Joan has become fast friends with Marlen (pronounced Marlene) the local travel agent. She is a native Guatemalan, but lived in the US for many years. Marlen set up the trip for us. She arranged for a 12 passenger Mitsubishi van to drive us to the various towns and also took care of the hotel reservations. Marlen accompanied us the first couple of days.
Marge and Marv decided not to go on this trip because it was expected that there would be a great deal of walking. Mariam and Mark from the trimaran Delphys went with us, however.
Have you noticed a really large number of names starting with M cropping up. There's Marge, Marv, Mariam, Mark, Maggie, Marlin (me, Ben), Marlen, Mitsubishi and then there's Joan. Pretty strange stuff, huh.
The first leg of the trip was to Antigua via Guatemala City. It took 4 hours to get to Guat. City and then another hour to Antigua. The roads were all good, but once again it was hard to get used to two lanes being driven as though they were three. There was a lot of traffic and the best places to pass were always on the blind curves. They have a pretty good unwritten system for avoiding accidents though. It is that EVERYONE yields, and for the most part it works well. Of course when it doesn't you see things like overturned tractor trailers and such. But, throughout the week, we only saw a couple of accidents. Our driver that day was practicing for a road race and even though it was a van, he maneuvered it like something out of a chase scene in the movies.
Guatemala City is a big place and the local newspaper said that during rush hour there were 628,000 vehicles on the streets. I guess that includes everything from motorcycles to tractor trailers, but it is still a damn large number. Most of the cars belch smoke (no smog control here) and rush hour traffic is a tearful ordeal. The good news is that Guat. City is at a higher elevation and breezes clear out the pollution pretty quickly when the traffic is diminished. Guat. City isn't my favorite place, but we have met a few US ex-patriots that have done well there and really like it.
On to Antigua and in under an hour we were there.
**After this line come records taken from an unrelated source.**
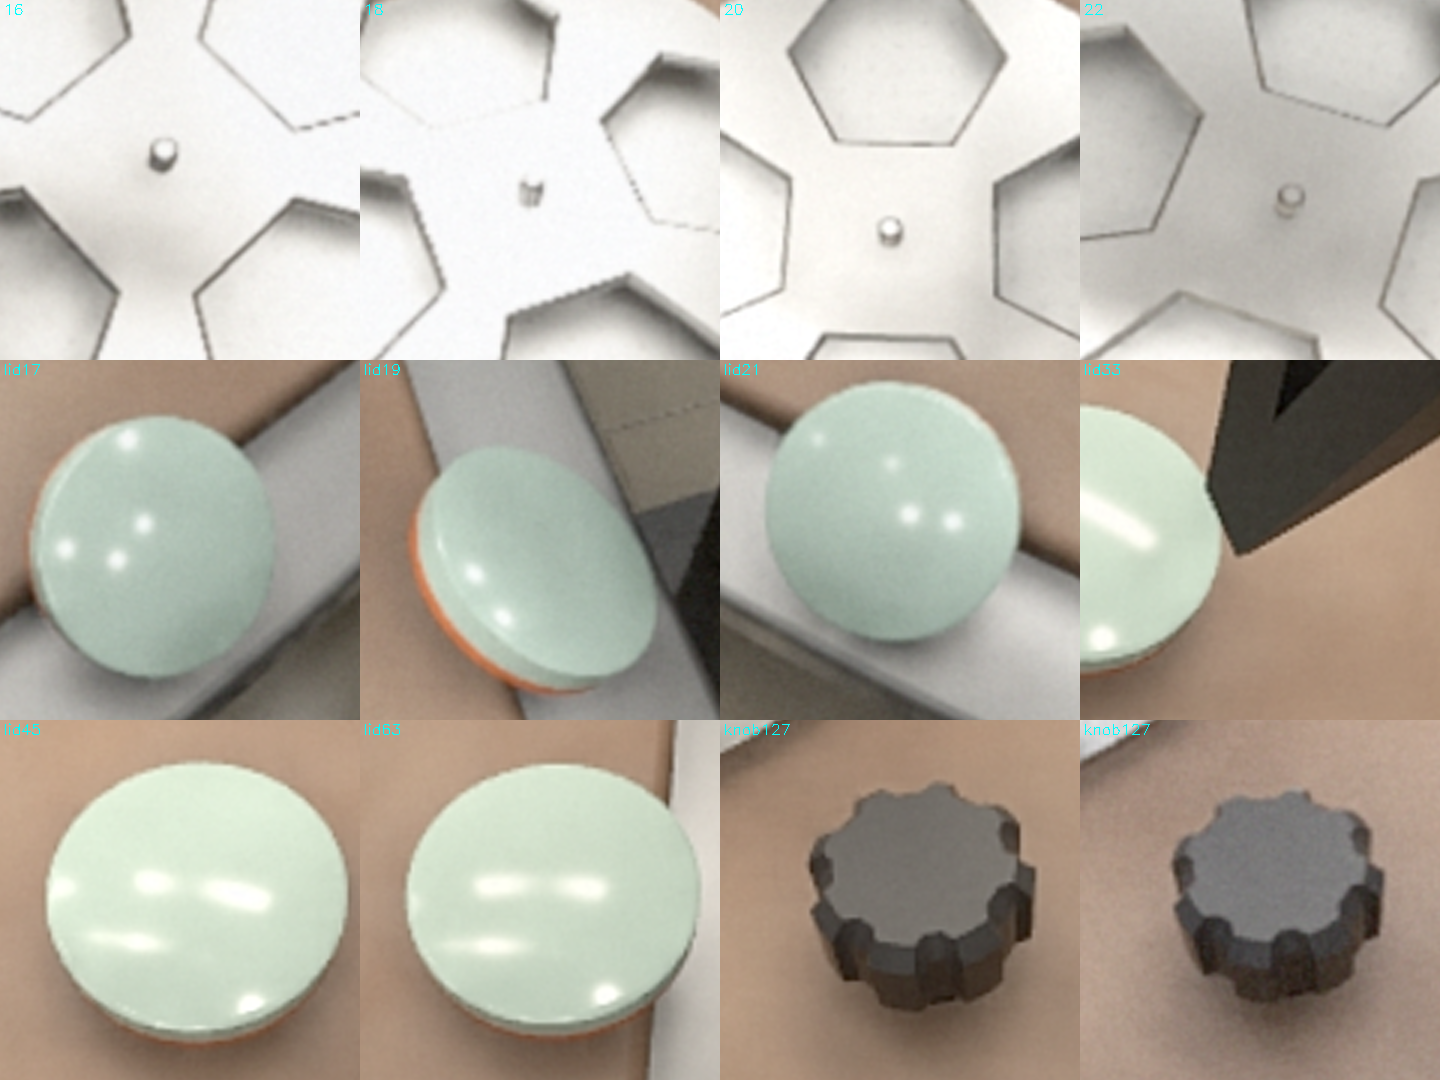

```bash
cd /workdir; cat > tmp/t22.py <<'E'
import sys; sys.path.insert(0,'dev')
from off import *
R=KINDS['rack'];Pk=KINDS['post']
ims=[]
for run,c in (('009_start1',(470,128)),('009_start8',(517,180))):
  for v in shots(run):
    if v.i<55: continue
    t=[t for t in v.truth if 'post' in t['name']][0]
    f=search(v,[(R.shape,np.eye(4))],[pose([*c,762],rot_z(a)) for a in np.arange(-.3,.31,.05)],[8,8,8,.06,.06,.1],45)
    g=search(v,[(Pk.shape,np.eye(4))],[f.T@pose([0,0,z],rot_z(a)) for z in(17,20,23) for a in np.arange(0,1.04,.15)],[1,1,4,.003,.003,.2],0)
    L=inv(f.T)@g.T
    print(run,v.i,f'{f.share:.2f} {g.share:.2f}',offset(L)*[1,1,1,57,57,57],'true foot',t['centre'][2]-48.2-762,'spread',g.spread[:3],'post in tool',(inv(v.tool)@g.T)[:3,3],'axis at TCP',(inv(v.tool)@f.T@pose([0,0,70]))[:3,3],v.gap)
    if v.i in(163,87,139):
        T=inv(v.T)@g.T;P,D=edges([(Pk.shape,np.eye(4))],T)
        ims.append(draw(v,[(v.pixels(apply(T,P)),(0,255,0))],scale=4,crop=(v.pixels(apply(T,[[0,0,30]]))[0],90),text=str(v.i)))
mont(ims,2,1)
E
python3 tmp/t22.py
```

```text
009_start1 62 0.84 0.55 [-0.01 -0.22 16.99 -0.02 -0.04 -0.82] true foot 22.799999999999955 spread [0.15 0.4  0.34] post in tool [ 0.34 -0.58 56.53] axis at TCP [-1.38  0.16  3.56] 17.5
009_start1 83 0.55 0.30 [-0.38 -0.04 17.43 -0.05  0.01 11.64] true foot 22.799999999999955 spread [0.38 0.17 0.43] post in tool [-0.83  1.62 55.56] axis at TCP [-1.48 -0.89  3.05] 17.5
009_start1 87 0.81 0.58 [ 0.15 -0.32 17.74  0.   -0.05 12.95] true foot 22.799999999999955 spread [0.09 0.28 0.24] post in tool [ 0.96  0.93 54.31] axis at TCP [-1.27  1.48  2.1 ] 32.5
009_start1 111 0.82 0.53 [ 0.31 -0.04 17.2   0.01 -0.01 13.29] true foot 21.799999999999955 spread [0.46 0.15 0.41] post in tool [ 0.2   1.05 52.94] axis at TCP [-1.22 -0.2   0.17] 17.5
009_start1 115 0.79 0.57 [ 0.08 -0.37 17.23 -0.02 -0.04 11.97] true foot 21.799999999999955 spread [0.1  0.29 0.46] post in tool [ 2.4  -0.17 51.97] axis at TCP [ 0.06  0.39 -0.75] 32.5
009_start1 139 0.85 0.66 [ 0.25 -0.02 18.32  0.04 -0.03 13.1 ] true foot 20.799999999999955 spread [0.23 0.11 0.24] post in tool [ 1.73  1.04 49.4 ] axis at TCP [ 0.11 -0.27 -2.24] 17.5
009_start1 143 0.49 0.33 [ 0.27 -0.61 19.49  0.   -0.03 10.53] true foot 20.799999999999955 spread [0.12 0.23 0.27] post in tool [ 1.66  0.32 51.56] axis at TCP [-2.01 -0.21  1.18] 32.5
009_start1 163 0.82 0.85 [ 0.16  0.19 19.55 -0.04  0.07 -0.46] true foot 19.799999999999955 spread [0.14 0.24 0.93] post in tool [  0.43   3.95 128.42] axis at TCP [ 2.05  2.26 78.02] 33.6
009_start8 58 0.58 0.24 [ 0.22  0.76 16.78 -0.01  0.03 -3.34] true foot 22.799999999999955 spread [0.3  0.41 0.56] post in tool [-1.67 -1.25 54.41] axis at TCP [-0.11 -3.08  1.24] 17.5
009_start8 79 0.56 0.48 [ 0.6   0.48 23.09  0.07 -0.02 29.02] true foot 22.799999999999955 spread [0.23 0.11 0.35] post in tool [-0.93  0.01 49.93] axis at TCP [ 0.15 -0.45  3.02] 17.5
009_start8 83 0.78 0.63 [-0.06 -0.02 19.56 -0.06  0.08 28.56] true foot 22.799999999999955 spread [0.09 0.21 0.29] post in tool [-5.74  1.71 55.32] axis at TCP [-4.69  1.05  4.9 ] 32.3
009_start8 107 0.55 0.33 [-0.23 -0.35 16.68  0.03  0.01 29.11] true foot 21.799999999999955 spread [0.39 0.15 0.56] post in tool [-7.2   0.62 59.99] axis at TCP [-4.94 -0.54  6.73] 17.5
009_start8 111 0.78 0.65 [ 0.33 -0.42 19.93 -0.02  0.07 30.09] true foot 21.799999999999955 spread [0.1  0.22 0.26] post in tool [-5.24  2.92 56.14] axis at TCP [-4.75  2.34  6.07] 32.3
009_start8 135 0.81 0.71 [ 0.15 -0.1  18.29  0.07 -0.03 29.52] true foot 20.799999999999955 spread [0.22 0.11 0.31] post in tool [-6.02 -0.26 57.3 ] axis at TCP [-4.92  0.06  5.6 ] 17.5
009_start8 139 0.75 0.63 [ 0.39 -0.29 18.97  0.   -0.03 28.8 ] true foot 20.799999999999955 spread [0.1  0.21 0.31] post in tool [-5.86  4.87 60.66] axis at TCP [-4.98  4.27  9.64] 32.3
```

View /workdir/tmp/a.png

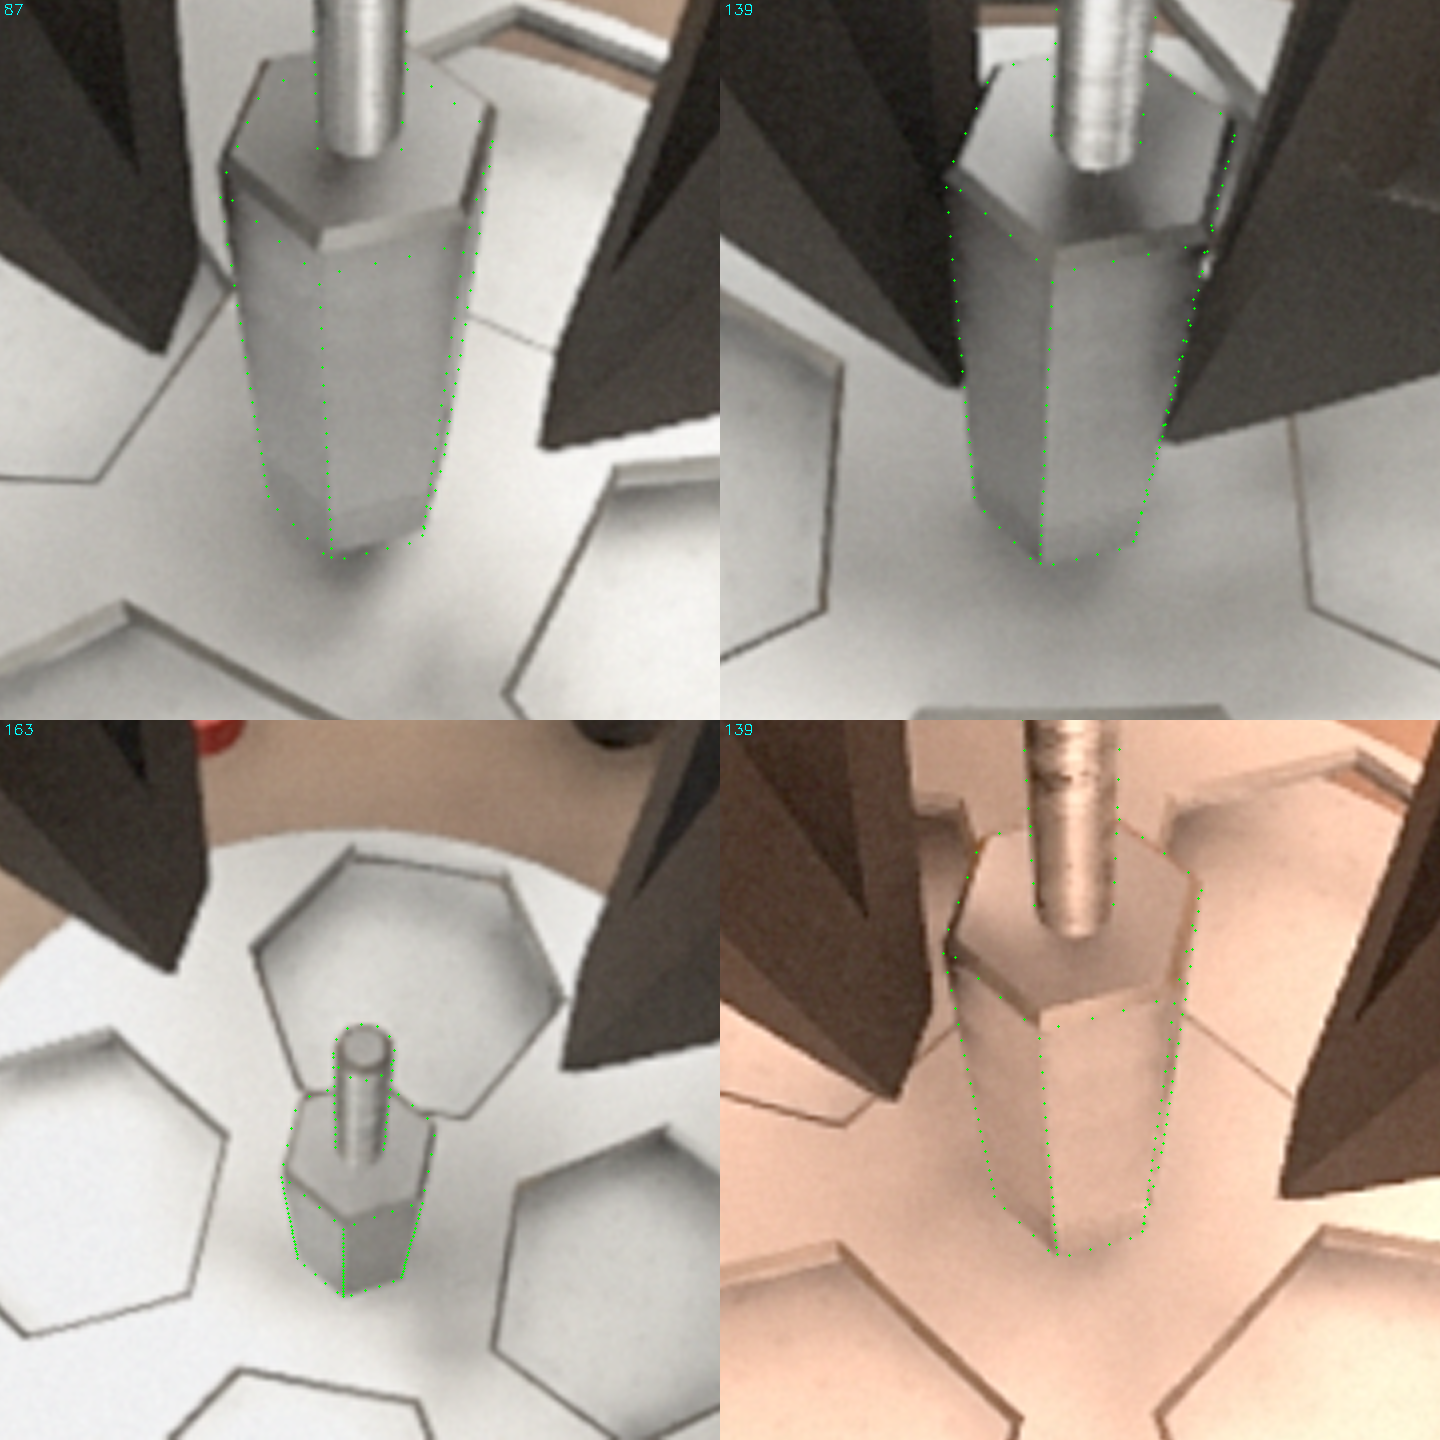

This is a very old city. There are churches dating back to the 1500s and I think that most of the city is old as well. The streets are narrow and cobblestone. All are one way and there is just enough room for a car to pass pedestrians. Walkers have to stay close to the buildings and are at some peril. The city elevation is about 5000 feet and nestled amid at least 4 volcanoes with classic volcanic cones rising up to about 12,000 feet. The tallest, Mt. Acatenango, dominates the southern view. Although they are mostly dormant there are some steam vents on the mountain sides visible from in town.
Our hotel, Santa Lucia #1, was OK, but barely. Mildewed walls, towels that were rags, a shower that didn't drain, pillows that were filled with sand and rock (I think) and hot water only between 6 and 8 AM contributed to the ambiance. A double room costs $10 a night. Our first night I estimate that the temperature dropped to the mid 40s and even Maggie was cold. During the day it warmed up to the high 70s, but mostly it wasn't shorts weather.
We found a veterinarian and doggie beauty shop and had Maggie trimmed. They did a great job and she looked and felt good. Everybody in town melted when they saw her. She always stole the show at the restaurants, hotels and on the street.
The restaurant food was good and we ate a different place almost for every meal. Breakfasts were about $1.50 and the average cost for dinners was 3 to 4 bucks a person. Mariam and Mark walked our asses off. On cobblestones that didn't take long either. We visited the market, the churches, bought a couple T-shirts, had lots of Gallo beer and thoroughly enjoyed ourselves.
The next day, our van picked us up at the hotel for the two hour drive to Panajacel (pronounced pan-a-ha-chel). This town is located on the shore of Lake Atitlan which some travel authorities call the most beautiful lake in the world. I pretty much agree with that assessment too. The lake is roughly 13 miles long and 9 miles wide and has depths of over 1000 feet. The lakes elevation is about 6000 feet and it is surrounded by 4 or 5 dormant classic cone volcanoes that rise up another 6000 feet. It is a really dramatic scene.
The lake was formed only 500 years ago when a volcanic eruption filled in the valley where the areas water ran off. The water is gin clear an only very occasionally does a boat disturb the otherwise mirror-like water. In town, the Mayans line the streets with their wares. The stuff here is very good quality and cheap too. But, life on a boat doesn't afford one the luxury to buy a bunch of stuff, so we contented ourselves with just a few trinkets.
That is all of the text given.